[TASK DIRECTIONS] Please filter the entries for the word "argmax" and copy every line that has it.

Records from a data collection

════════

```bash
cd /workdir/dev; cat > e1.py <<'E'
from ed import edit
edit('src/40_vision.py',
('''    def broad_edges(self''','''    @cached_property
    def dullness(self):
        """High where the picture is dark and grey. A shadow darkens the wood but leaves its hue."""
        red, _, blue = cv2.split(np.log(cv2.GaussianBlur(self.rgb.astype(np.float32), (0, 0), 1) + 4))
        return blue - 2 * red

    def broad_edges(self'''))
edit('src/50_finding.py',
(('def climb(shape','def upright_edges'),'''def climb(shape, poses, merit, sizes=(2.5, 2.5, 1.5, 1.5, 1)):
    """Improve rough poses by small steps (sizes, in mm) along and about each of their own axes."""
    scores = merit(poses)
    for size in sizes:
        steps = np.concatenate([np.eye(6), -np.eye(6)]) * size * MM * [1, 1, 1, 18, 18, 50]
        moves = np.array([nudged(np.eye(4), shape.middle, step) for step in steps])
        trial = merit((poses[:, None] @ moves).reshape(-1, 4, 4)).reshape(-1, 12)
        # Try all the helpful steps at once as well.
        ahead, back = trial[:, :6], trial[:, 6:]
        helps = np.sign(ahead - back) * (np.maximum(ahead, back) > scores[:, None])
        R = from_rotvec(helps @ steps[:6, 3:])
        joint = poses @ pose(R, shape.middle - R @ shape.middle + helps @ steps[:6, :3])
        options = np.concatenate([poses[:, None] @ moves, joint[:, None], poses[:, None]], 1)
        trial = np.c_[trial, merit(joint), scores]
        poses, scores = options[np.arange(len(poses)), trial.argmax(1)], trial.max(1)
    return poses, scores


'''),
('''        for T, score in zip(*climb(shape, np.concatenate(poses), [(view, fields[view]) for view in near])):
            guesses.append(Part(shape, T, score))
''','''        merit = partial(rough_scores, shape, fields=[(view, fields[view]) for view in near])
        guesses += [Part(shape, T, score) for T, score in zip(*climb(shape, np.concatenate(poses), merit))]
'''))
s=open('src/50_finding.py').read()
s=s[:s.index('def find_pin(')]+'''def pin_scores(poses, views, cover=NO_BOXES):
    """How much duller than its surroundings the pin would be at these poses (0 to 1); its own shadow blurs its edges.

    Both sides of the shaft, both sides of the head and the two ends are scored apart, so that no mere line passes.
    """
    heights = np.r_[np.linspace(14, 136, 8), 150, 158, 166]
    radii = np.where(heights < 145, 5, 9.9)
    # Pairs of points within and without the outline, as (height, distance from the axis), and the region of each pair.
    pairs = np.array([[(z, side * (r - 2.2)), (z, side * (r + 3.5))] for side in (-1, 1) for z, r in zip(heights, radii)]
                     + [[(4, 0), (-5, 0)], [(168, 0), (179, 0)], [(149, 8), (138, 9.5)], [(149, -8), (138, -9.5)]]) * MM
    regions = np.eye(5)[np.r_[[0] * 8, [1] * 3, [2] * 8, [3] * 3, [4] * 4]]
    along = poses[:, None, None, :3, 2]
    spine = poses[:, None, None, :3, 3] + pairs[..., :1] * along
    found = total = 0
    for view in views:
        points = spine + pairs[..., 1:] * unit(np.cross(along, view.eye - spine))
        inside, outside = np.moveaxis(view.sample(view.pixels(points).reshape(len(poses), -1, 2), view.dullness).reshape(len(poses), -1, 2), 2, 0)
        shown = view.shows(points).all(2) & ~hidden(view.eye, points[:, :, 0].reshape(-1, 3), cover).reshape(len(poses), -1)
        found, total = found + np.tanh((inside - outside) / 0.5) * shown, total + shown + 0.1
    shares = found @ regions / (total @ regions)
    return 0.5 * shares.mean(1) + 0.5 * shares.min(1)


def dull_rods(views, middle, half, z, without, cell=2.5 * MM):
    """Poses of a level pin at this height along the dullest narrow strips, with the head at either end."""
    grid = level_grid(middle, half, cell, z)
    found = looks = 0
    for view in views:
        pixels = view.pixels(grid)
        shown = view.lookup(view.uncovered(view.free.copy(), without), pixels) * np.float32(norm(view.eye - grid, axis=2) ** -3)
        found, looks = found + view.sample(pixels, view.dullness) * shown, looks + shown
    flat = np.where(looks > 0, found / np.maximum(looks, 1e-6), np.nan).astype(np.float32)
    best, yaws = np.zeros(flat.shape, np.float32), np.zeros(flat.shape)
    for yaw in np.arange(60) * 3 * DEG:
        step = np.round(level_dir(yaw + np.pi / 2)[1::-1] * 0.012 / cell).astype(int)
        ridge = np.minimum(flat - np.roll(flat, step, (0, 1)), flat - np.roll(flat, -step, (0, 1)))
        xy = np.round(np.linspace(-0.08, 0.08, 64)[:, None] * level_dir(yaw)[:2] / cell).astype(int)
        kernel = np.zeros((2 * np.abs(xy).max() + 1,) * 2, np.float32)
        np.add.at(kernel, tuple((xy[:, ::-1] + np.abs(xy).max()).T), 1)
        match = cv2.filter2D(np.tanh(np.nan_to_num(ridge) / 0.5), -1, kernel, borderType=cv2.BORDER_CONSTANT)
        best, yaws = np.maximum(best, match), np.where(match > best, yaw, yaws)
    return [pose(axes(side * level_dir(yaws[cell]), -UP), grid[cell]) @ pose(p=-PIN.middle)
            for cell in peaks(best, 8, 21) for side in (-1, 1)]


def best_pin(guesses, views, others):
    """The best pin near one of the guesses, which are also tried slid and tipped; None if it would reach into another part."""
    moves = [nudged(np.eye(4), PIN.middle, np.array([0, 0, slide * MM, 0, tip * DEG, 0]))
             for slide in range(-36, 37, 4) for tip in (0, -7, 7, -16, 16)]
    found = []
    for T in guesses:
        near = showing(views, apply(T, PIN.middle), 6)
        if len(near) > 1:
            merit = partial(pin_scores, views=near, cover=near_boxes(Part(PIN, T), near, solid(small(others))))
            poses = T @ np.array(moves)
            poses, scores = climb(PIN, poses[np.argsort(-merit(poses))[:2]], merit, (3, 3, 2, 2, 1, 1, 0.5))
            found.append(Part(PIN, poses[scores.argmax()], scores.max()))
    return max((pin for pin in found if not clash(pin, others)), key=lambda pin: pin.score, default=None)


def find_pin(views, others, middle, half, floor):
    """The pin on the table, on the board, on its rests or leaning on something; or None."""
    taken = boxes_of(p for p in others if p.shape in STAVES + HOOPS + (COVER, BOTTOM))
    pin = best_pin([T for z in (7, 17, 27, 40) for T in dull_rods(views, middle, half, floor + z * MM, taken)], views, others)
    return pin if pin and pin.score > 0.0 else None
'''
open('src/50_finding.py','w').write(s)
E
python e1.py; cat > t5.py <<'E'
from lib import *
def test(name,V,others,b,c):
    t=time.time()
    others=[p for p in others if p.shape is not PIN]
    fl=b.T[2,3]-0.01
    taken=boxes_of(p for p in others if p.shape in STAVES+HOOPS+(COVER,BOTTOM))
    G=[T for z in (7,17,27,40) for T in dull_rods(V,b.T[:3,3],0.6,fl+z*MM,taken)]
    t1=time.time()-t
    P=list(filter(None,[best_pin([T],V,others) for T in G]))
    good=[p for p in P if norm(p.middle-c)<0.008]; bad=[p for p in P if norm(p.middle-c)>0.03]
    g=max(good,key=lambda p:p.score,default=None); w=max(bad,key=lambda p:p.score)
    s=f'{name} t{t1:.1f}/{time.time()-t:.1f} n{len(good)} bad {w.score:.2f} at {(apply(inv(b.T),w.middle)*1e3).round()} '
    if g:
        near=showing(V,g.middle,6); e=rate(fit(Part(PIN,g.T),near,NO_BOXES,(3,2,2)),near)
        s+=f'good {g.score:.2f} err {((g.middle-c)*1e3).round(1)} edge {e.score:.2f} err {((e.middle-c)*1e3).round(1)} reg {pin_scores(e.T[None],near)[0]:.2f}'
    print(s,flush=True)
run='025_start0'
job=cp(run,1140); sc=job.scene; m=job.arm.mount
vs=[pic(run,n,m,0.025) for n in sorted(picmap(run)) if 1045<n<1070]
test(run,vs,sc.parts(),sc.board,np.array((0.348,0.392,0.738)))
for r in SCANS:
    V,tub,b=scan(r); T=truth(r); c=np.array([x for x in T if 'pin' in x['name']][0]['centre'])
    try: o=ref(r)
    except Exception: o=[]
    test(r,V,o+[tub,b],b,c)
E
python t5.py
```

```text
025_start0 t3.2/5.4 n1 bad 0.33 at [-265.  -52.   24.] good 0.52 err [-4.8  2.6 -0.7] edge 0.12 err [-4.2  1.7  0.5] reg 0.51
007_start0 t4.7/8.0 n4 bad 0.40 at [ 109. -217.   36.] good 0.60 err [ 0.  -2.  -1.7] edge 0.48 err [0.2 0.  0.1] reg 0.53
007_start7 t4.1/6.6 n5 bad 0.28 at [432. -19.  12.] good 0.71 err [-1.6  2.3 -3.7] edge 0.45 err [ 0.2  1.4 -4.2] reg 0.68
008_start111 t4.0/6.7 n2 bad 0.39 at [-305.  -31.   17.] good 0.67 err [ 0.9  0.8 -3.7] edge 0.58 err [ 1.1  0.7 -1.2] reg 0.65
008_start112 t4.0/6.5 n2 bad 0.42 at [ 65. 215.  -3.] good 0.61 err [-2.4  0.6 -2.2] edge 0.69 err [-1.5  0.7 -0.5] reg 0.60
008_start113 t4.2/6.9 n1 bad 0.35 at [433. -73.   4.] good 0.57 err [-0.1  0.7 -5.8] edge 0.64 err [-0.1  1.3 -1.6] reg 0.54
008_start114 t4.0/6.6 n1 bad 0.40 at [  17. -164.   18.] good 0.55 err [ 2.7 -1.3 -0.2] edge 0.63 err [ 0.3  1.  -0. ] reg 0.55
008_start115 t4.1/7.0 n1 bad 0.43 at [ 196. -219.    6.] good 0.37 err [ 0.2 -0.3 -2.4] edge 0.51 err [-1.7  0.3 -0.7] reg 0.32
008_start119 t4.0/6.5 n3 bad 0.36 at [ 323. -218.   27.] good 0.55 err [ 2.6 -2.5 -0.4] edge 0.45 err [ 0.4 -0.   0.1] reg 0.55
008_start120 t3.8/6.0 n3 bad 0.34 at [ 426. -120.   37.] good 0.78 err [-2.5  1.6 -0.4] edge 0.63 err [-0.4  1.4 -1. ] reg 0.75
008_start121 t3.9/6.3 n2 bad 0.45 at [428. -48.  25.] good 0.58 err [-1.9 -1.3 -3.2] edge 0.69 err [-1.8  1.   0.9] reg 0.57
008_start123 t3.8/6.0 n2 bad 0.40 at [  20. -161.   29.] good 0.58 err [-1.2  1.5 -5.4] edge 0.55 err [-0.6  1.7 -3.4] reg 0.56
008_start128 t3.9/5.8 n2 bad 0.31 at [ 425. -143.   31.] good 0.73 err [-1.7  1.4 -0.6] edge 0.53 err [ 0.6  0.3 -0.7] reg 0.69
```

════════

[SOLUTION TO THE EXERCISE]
        poses, scores = options[np.arange(len(poses)), trial.argmax(1)], trial.max(1)
            found.append(Part(PIN, poses[scores.argmax()], scores.max()))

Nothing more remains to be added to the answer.